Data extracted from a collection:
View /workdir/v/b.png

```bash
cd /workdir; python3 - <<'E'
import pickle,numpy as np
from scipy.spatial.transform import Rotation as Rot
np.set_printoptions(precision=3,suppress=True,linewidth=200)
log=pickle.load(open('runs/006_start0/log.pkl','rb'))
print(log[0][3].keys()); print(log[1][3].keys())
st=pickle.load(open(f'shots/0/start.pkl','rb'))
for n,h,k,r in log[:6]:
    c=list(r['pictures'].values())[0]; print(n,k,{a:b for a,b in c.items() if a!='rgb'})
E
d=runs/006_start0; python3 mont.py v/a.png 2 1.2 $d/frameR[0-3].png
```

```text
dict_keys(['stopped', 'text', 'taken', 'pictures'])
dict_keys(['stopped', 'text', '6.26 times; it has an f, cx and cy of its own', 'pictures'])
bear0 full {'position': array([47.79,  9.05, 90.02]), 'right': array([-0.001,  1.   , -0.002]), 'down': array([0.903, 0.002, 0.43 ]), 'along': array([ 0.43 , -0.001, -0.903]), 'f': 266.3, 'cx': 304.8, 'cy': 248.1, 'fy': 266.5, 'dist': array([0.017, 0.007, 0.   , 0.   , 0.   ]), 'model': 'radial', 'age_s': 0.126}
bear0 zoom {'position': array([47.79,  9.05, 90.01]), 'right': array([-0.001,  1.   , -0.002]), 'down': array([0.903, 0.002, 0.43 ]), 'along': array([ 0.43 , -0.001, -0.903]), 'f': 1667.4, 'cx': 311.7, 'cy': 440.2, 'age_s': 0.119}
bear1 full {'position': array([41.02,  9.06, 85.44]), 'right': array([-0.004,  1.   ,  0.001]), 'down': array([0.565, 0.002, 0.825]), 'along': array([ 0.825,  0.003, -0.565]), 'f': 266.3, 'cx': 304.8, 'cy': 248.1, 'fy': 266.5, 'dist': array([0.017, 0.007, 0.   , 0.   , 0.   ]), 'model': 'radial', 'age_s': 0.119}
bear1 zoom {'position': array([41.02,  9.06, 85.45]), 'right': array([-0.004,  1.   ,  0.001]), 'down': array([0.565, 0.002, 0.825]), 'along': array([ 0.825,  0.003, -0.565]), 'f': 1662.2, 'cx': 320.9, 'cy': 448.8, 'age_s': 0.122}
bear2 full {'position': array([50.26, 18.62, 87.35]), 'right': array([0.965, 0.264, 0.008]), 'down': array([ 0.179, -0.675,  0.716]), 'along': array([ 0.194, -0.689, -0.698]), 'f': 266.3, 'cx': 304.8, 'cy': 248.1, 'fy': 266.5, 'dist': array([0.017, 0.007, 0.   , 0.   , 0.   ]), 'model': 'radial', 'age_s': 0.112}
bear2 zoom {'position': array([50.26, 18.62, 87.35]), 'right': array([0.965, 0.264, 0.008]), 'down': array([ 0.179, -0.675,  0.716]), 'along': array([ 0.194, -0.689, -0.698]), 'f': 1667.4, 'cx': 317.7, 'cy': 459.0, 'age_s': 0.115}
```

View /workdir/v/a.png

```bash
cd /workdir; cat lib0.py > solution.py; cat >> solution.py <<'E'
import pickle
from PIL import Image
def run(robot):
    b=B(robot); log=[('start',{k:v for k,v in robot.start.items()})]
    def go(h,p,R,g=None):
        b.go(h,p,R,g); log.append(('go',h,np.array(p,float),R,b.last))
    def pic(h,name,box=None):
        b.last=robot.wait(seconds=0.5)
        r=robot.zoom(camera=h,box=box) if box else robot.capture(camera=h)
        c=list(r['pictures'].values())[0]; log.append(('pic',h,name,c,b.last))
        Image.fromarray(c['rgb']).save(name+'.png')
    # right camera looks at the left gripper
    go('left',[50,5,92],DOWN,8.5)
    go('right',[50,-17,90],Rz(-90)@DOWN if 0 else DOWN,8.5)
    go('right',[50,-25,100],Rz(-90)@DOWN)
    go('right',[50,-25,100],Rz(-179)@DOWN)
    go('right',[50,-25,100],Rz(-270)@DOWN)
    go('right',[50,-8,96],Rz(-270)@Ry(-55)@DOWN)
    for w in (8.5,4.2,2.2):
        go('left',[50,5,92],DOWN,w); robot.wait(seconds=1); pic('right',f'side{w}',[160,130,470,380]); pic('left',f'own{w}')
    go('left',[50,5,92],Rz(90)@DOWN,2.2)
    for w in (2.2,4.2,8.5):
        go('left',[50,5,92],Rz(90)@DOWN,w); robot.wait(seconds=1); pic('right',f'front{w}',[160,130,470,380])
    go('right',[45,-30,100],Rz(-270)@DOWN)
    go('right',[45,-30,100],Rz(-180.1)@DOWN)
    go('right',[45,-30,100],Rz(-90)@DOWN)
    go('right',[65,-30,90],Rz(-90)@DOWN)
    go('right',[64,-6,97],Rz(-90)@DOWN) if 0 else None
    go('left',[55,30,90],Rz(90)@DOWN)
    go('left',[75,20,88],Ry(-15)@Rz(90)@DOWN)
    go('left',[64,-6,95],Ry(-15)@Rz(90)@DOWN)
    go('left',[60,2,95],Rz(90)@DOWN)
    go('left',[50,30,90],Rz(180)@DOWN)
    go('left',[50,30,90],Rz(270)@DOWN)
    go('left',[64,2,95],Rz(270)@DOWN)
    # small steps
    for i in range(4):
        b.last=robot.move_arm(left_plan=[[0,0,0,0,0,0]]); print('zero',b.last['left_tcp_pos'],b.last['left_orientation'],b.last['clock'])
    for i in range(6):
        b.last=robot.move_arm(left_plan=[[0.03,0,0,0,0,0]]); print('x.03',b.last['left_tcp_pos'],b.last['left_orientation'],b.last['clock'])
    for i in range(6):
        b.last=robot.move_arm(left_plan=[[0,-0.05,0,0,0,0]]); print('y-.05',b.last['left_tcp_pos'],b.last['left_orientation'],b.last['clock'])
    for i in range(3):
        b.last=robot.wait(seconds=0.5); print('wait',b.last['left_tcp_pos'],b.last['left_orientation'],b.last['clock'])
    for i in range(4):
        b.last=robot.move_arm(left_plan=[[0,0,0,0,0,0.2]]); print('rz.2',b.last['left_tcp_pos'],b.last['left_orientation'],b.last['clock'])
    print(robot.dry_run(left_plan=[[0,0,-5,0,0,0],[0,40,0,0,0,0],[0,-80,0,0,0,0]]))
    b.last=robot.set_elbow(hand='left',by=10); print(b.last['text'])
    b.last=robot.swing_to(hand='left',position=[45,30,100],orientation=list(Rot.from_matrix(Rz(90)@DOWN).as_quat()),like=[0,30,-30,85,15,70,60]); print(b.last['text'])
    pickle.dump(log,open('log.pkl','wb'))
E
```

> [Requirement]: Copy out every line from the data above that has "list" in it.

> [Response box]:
    c=list(r['pictures'].values())[0]; print(n,k,{a:b for a,b in c.items() if a!='rgb'})
        c=list(r['pictures'].values())[0]; log.append(('pic',h,name,c,b.last))
    b.last=robot.swing_to(hand='left',position=[45,30,100],orientation=list(Rot.from_matrix(Rz(90)@DOWN).as_quat()),like=[0,30,-30,85,15,70,60]); print(b.last['text'])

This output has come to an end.